Bruce Tognazzini's recent essay, How Programmers Stole The Web, became an instant meme -- picked up immediately by Scripting News, PeterMe, Tomolak, and who knows how many otger Web logs. Tog believes the key problem is the JavaScript isn't enough like BASIC. The golden age is always what you learned as a teenager; guess what Tog's first computer language was?

The Motion Picture Advisory Board is a revealing indicator of American media anxieties. Rachel Lahmann-Haupt interviews film director Colette Burson about her struggles with her Hollywood feature, "Coming Soon". Big stars, big studios, no nudity, but plenty of double standard. Another reason to be glad hypertext isn't (yet) Hollywood.

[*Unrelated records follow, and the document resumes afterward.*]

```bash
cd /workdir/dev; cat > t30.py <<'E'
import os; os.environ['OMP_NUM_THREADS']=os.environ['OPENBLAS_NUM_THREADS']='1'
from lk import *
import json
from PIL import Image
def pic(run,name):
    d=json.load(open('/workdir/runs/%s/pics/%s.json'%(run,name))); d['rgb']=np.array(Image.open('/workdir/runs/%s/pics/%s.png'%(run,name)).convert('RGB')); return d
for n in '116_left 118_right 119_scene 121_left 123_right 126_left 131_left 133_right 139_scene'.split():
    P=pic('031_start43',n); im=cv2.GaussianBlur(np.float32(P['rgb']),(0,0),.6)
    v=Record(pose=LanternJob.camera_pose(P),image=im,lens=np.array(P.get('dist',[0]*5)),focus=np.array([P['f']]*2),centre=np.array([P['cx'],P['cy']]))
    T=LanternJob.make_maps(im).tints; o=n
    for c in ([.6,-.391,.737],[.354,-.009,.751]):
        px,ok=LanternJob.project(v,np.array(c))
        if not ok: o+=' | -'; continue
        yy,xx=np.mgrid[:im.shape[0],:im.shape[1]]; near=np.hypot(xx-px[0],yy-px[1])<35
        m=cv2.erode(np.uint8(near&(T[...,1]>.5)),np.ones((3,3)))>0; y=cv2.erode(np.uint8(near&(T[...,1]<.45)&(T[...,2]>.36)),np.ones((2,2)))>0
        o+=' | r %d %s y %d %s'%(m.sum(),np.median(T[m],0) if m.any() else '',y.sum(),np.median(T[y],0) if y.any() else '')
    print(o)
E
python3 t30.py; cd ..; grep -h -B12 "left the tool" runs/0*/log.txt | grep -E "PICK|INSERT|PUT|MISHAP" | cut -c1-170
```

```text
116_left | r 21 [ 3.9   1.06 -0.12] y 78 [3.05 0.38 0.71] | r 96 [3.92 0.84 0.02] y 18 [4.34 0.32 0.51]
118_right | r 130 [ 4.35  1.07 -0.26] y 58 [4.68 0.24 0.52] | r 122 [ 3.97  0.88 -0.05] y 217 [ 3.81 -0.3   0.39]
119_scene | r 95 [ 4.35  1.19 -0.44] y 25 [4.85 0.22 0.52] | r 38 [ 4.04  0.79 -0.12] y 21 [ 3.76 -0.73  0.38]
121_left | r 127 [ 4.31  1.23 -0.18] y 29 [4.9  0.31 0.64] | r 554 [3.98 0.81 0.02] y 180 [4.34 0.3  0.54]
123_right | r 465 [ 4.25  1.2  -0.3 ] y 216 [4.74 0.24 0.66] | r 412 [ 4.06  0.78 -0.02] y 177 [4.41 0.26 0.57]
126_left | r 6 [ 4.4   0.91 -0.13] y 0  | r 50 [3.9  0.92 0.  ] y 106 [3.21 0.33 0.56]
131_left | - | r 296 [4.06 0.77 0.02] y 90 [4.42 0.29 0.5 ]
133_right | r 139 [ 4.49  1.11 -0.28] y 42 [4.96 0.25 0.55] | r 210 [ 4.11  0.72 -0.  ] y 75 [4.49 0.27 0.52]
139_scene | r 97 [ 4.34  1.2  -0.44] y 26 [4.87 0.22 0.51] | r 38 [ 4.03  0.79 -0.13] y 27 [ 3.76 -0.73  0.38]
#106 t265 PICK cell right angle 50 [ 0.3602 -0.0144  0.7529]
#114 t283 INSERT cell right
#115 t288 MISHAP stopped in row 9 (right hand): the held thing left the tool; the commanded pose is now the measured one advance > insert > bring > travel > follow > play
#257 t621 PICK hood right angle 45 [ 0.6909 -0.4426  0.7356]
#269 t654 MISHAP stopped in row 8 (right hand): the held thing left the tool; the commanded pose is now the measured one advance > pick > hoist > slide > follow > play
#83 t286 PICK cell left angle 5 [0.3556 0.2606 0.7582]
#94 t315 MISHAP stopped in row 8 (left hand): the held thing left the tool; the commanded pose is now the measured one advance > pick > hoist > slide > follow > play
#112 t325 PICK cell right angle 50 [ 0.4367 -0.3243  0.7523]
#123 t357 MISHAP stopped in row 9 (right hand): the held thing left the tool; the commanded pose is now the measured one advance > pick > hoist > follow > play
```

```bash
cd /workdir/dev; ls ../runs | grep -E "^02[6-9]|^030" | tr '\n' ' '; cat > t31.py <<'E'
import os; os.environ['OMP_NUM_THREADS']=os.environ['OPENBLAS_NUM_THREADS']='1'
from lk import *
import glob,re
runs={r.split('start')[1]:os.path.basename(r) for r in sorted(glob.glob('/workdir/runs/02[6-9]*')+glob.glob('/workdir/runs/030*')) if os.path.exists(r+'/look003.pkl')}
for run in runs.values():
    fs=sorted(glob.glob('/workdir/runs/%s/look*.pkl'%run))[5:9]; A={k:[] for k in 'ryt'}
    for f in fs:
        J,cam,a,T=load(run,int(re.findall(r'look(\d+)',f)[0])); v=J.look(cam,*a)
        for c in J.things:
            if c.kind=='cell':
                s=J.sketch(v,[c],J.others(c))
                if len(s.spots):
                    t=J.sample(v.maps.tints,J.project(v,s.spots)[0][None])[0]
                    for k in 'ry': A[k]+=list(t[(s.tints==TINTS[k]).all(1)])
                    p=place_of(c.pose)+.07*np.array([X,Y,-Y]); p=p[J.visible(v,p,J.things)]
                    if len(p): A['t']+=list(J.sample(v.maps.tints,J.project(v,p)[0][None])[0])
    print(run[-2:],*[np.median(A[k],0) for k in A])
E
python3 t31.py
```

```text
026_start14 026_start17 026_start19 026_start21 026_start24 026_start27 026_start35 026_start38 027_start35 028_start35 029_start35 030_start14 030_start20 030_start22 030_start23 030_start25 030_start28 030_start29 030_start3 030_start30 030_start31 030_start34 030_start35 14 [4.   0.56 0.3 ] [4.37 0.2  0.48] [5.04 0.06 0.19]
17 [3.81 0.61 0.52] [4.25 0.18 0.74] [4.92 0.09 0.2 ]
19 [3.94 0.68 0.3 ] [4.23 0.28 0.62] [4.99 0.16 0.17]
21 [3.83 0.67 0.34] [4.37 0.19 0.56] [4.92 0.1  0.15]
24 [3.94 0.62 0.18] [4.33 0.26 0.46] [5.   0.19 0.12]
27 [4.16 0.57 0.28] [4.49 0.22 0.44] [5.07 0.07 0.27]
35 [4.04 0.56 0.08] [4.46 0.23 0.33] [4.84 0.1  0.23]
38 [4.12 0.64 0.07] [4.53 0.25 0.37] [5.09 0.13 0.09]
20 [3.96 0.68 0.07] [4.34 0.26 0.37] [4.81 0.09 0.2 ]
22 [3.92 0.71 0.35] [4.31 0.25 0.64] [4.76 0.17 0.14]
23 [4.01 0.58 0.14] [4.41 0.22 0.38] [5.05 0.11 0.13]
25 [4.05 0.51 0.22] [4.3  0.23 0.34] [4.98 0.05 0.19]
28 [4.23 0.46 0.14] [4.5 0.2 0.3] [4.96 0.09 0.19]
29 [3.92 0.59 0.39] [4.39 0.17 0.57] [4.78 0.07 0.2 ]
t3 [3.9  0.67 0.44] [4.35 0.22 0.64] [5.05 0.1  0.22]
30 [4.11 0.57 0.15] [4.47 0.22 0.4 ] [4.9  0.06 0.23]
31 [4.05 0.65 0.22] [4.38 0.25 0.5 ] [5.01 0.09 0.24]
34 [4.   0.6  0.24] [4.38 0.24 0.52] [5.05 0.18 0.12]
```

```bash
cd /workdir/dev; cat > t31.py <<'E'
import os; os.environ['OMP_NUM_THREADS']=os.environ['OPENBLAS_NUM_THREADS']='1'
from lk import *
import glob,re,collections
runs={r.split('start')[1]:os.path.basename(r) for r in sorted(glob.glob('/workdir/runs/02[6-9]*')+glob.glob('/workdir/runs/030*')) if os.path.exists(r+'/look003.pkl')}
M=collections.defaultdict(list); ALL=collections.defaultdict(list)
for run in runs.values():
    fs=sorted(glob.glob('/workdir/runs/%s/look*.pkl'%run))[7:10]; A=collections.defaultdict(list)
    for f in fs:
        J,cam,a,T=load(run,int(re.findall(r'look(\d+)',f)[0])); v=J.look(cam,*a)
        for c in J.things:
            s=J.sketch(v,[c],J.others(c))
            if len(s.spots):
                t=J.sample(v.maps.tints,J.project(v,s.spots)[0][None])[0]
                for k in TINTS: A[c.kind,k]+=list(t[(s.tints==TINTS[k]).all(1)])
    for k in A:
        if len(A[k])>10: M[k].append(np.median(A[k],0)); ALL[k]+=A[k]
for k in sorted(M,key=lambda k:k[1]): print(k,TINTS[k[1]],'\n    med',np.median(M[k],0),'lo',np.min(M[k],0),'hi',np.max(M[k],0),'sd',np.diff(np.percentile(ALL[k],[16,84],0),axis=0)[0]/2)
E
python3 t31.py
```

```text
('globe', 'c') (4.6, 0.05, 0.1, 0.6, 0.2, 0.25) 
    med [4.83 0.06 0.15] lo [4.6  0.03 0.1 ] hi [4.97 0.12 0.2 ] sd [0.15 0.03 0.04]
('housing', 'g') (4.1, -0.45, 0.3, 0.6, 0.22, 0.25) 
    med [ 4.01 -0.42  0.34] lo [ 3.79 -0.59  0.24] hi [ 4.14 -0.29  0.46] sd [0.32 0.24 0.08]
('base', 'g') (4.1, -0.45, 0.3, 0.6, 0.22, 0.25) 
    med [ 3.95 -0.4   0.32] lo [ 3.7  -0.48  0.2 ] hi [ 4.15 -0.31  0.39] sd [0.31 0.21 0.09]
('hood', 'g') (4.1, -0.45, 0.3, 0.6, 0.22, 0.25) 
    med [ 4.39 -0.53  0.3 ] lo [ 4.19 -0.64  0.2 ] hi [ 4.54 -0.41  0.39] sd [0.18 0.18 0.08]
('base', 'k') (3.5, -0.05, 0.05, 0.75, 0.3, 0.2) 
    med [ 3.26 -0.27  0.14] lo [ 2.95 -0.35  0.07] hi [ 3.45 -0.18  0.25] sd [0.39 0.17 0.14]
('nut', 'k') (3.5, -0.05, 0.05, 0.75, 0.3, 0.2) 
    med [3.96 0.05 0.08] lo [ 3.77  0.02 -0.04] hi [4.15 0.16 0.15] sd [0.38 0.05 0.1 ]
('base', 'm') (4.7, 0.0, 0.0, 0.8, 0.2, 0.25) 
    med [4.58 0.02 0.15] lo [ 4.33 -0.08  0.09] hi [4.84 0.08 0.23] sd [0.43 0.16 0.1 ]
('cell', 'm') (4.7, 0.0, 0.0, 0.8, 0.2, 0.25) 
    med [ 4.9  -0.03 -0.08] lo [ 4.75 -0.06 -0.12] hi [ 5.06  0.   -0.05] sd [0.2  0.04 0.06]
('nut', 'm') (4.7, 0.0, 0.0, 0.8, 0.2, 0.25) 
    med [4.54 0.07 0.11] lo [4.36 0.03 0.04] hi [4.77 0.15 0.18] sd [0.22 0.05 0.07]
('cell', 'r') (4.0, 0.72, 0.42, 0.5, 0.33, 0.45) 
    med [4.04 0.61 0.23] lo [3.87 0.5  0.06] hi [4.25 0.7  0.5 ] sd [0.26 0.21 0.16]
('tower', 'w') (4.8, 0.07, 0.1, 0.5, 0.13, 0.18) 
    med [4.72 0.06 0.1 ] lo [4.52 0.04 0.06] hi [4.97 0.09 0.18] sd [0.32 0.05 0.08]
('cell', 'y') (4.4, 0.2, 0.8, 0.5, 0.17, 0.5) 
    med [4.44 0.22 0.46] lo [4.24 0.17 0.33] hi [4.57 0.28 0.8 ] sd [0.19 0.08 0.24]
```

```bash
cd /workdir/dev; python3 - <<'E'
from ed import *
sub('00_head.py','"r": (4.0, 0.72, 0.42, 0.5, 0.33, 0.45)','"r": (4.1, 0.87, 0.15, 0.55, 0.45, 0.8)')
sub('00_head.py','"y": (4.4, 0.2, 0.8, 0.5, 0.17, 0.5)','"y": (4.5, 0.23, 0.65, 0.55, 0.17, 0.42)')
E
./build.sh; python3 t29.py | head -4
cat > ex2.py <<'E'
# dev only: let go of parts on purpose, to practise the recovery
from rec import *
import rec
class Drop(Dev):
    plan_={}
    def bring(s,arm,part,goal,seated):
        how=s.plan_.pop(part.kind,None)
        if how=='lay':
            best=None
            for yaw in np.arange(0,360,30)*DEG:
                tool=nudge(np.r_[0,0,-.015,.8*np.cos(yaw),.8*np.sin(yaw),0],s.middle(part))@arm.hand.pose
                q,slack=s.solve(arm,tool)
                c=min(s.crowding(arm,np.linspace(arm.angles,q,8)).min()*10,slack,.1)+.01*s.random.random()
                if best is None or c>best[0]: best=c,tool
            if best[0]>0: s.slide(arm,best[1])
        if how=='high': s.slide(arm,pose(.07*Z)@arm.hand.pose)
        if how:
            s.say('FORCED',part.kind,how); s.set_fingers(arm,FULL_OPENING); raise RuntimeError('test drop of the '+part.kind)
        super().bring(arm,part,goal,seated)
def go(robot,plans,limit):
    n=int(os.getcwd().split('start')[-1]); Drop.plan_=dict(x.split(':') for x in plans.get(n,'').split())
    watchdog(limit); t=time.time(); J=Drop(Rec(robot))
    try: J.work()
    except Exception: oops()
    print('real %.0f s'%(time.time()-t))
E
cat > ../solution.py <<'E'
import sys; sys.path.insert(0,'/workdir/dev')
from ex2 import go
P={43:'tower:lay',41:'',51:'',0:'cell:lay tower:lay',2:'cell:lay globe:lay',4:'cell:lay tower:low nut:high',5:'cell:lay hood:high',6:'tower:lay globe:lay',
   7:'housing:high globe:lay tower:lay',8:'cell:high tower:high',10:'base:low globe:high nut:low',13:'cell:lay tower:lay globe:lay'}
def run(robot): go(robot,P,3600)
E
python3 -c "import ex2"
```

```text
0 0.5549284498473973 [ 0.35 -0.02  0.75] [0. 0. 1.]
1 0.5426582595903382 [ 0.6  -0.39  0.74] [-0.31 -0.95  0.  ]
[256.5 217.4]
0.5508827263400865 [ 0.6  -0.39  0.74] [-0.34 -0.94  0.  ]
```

Modern Maturity (of all places!) has a stunning interview of film critic Pauline Kael, by Susan Goodman. "If you think it is so easy to be a critic and so hard to be a poet ... may I suggest you try both? You may discover why there are so few critics, so many poets." (Thanks, Arts & Letters Daily)

Arts and Letters Daily is a weblog on current ideas, writing, and criticism. Its four-column format seems at first to be merely a nostalgic gesture, imitating newsprint, just as does its Latin tagline VERITAS ODIT MORAS. The multi-column display, while ugly and hard to read, opens up interesting opportunities for accidental montage. Thanks to Michael Druzinsky for the tip.